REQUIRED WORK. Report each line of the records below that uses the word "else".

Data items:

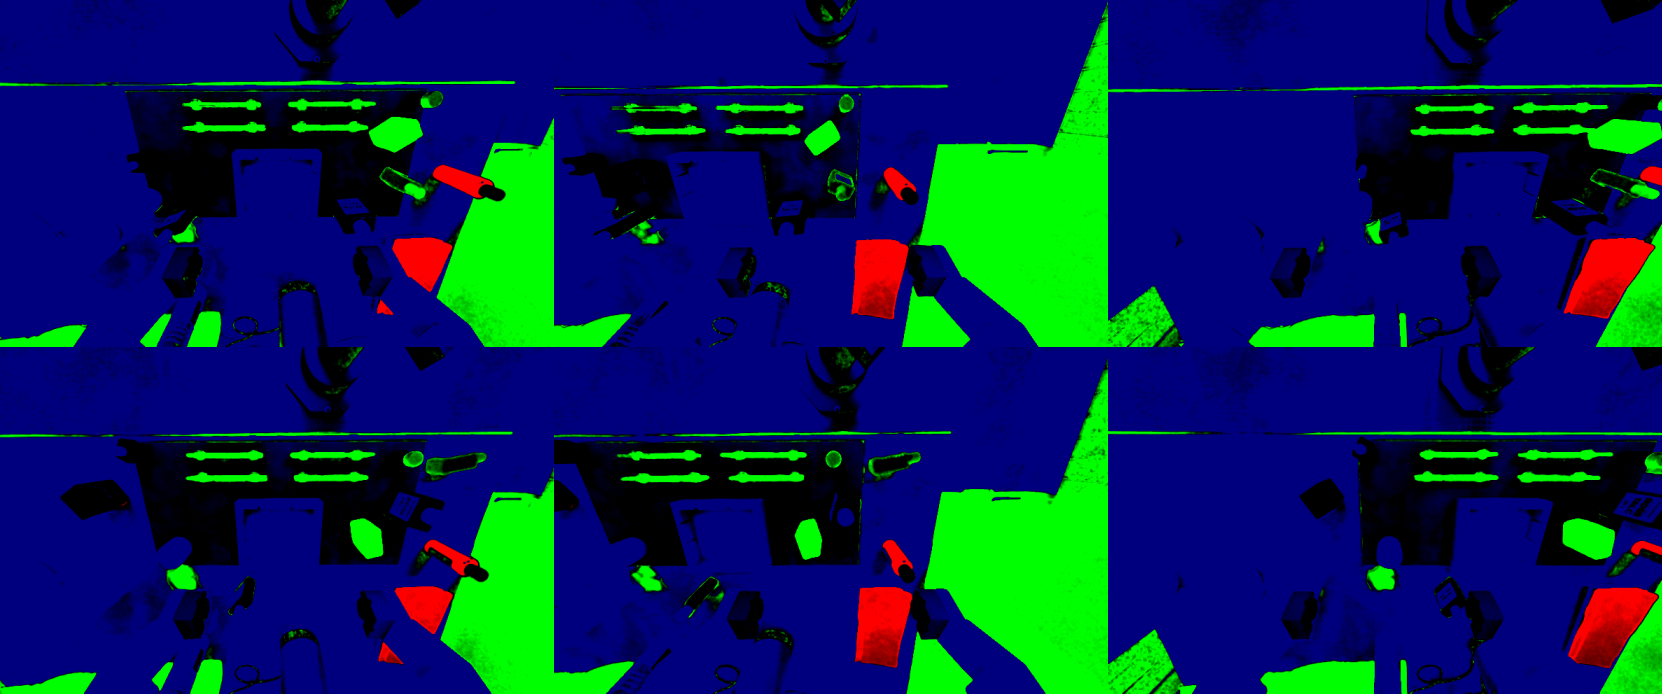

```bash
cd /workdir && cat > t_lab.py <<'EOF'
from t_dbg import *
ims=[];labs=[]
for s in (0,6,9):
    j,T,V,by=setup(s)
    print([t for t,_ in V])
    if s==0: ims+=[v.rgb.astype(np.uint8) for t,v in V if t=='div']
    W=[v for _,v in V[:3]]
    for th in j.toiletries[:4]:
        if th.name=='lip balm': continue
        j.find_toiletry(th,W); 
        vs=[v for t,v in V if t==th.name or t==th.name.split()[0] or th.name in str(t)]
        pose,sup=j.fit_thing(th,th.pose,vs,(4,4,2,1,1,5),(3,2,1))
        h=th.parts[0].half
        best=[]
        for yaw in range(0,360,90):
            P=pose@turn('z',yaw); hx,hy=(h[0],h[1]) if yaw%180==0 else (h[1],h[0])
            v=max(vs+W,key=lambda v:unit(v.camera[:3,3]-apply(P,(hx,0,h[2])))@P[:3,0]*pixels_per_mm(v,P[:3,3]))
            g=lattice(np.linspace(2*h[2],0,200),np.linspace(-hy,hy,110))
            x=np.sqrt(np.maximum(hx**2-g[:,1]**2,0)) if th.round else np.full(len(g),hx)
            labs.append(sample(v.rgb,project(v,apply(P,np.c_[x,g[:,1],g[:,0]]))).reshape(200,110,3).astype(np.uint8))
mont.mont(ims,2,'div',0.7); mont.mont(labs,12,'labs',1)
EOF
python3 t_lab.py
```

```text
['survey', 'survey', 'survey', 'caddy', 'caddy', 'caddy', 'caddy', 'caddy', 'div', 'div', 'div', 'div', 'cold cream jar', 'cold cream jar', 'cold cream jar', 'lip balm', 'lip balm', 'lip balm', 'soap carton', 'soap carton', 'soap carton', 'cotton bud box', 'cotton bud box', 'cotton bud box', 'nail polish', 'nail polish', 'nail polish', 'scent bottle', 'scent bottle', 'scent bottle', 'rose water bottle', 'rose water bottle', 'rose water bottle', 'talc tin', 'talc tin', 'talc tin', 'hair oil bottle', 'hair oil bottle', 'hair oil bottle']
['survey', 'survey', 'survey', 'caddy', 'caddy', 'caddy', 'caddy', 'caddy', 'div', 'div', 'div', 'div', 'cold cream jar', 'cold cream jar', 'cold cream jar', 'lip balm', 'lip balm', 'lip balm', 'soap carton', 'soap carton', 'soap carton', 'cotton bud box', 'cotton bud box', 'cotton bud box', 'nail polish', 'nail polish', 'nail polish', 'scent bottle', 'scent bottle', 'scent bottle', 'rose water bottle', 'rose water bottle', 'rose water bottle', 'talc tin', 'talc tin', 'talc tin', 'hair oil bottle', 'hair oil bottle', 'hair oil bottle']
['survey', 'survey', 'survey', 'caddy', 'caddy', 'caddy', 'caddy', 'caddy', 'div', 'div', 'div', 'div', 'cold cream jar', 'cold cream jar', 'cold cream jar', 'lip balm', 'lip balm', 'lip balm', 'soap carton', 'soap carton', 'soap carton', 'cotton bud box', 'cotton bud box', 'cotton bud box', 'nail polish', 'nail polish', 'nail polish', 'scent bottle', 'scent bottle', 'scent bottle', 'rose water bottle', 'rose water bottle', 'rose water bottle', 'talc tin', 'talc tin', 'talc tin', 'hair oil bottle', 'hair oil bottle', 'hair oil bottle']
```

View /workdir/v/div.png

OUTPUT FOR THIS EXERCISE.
            P=pose@turn('z',yaw); hx,hy=(h[0],h[1]) if yaw%180==0 else (h[1],h[0])
            x=np.sqrt(np.maximum(hx**2-g[:,1]**2,0)) if th.round else np.full(len(g),hx)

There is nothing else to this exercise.